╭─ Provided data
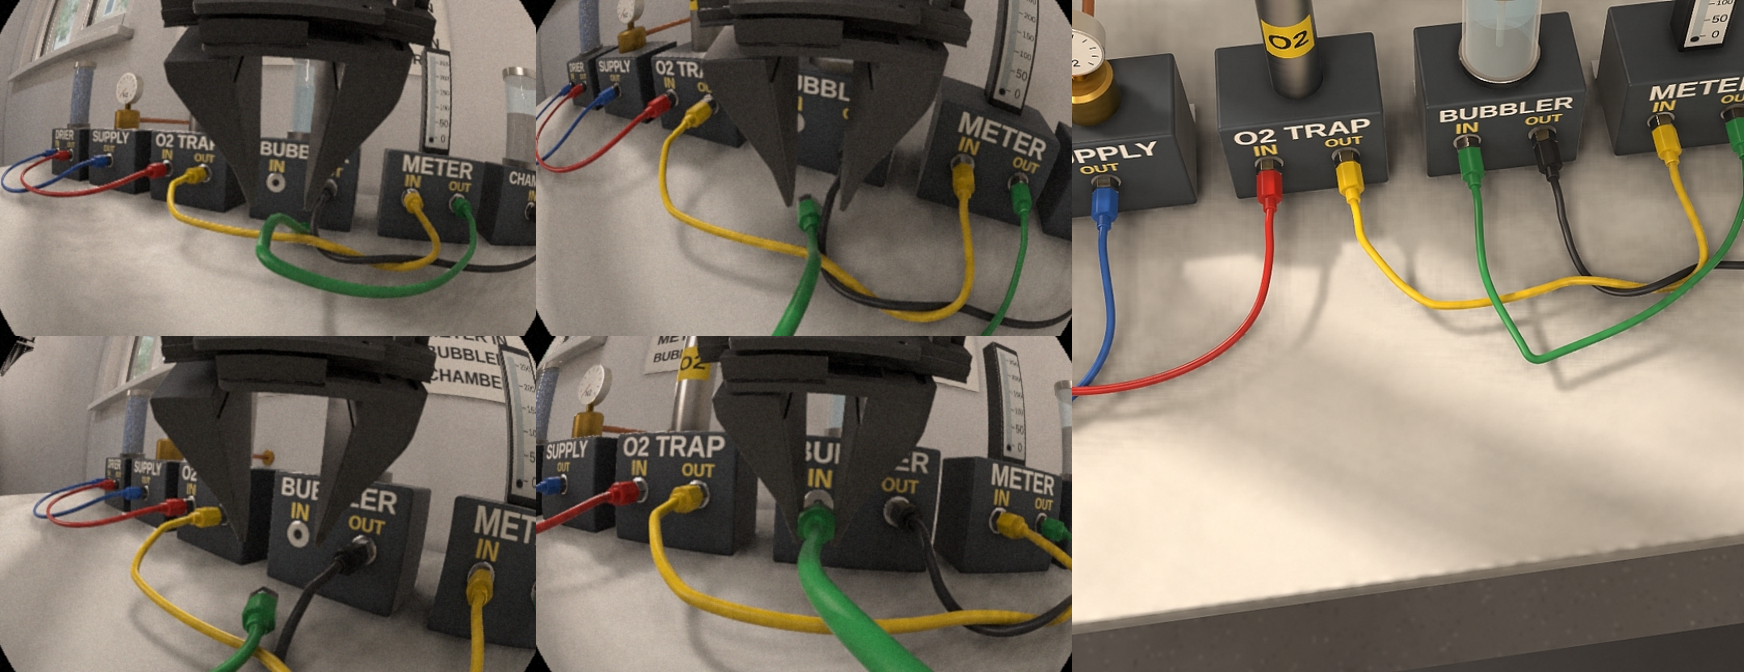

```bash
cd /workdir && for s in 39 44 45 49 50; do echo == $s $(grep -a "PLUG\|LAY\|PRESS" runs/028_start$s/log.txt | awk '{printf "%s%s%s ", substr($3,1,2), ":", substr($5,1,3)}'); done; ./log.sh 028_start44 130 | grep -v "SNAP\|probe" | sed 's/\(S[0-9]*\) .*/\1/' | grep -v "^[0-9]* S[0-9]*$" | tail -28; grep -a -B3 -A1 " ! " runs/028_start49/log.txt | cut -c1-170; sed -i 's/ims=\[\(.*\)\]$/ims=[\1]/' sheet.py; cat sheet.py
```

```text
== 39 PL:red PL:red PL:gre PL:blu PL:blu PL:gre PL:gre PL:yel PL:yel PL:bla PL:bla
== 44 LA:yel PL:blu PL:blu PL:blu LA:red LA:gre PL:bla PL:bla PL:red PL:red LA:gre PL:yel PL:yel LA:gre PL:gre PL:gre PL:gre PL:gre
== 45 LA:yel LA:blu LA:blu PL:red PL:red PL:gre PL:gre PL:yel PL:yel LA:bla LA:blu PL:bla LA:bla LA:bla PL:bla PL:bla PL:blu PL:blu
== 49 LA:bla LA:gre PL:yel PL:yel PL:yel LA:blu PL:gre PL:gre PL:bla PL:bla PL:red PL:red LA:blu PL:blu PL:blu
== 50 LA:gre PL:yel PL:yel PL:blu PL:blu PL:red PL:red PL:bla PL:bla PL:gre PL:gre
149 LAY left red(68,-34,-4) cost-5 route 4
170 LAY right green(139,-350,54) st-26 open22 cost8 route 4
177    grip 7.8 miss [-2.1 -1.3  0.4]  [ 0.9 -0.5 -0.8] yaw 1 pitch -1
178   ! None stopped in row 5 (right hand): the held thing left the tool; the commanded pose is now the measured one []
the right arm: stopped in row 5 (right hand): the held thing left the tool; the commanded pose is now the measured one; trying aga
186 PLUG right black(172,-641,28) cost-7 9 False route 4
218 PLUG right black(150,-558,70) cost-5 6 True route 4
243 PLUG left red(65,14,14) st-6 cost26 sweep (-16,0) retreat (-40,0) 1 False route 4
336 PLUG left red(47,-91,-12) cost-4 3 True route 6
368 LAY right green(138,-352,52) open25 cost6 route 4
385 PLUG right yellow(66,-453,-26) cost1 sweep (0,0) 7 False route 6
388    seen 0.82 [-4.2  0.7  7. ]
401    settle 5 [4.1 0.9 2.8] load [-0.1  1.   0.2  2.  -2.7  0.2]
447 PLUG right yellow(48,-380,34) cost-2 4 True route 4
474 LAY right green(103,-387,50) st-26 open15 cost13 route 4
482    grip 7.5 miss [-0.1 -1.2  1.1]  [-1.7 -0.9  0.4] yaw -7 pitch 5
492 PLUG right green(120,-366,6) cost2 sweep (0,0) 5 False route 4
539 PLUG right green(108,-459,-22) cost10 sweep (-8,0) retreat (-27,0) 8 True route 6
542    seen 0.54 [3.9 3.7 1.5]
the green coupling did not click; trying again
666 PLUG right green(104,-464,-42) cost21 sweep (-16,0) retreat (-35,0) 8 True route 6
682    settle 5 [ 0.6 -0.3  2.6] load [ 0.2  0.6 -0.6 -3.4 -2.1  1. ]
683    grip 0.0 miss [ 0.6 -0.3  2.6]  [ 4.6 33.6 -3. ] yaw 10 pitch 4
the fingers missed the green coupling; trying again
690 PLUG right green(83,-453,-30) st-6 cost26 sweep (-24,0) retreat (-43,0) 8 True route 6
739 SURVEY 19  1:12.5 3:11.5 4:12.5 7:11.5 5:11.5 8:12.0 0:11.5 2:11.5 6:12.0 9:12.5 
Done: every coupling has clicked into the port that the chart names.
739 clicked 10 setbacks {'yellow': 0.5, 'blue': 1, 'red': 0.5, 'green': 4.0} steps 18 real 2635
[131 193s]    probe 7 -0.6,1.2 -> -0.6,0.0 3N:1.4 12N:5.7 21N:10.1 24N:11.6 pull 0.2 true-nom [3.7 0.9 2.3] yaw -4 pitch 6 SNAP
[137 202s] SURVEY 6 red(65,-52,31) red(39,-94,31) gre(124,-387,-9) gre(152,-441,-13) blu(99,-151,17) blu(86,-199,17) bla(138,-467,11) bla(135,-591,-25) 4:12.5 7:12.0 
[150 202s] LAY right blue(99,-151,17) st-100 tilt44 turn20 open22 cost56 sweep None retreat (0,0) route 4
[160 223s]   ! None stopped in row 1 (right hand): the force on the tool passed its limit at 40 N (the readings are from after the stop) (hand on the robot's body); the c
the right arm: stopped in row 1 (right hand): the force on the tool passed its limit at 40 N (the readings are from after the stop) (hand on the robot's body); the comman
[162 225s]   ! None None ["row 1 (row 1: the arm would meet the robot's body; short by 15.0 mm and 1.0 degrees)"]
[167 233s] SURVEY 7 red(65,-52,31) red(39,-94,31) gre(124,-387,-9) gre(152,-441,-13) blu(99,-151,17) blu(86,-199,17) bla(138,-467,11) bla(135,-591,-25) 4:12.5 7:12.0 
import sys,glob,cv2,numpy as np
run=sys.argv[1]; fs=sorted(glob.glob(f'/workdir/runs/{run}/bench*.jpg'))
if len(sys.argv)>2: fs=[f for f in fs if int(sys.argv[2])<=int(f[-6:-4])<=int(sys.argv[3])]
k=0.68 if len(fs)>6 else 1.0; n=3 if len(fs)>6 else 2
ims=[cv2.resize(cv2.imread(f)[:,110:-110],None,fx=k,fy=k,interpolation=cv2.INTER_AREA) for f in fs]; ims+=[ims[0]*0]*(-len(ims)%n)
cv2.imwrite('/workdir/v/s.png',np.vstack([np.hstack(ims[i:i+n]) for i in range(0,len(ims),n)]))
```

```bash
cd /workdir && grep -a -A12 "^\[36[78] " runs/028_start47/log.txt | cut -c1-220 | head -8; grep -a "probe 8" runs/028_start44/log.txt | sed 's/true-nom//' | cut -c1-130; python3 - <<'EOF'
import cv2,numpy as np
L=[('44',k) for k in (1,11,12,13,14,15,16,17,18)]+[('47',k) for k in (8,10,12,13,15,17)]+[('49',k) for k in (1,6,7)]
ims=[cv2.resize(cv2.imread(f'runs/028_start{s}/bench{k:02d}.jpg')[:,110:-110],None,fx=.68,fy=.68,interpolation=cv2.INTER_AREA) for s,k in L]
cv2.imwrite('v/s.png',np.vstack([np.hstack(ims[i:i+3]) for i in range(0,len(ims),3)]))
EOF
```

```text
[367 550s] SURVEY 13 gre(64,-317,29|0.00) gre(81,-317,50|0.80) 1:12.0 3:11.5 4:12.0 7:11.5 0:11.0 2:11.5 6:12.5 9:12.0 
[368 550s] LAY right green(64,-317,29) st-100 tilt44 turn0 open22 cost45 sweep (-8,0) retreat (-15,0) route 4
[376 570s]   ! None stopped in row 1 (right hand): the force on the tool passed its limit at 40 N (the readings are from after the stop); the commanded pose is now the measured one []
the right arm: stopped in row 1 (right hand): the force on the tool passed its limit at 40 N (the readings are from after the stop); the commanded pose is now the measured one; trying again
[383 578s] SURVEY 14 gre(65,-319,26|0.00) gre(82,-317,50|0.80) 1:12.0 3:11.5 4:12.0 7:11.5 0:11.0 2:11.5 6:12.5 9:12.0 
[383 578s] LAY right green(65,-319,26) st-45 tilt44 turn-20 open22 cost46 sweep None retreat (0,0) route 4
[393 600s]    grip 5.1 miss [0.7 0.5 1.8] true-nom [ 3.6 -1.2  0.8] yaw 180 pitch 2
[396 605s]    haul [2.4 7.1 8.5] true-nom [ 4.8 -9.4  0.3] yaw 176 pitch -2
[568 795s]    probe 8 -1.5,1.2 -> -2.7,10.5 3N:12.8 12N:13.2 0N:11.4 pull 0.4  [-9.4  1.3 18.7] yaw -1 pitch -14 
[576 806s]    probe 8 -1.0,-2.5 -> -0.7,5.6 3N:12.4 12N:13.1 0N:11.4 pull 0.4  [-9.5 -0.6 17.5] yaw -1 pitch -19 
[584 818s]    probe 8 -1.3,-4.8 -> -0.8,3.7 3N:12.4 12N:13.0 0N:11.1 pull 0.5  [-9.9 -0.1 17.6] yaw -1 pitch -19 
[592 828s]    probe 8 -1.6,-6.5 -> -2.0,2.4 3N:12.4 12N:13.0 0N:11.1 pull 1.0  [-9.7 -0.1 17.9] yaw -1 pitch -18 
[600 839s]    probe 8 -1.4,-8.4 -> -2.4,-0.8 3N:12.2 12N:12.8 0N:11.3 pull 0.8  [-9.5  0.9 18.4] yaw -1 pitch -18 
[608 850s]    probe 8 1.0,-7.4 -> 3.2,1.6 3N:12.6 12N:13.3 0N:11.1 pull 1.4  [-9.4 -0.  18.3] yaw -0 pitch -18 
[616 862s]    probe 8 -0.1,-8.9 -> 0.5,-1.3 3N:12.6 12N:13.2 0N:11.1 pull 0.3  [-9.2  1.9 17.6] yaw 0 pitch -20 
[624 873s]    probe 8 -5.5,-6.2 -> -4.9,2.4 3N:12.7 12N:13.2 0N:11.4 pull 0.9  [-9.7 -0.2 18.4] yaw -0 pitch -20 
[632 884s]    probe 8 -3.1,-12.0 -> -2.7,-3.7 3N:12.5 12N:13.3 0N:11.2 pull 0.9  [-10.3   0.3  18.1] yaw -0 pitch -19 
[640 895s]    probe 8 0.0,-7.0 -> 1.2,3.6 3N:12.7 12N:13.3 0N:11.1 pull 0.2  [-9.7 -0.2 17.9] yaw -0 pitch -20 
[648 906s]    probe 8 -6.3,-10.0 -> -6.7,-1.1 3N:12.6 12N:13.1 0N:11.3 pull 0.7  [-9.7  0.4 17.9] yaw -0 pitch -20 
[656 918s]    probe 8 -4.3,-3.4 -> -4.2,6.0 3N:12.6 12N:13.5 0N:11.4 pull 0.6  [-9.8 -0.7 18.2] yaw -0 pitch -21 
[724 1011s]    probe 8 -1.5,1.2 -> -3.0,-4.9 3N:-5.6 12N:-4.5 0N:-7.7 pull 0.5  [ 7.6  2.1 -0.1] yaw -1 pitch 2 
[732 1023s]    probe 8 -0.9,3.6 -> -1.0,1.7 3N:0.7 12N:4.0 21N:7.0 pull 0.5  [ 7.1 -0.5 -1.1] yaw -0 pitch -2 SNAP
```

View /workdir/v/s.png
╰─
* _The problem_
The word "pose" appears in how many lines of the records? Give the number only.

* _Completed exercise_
4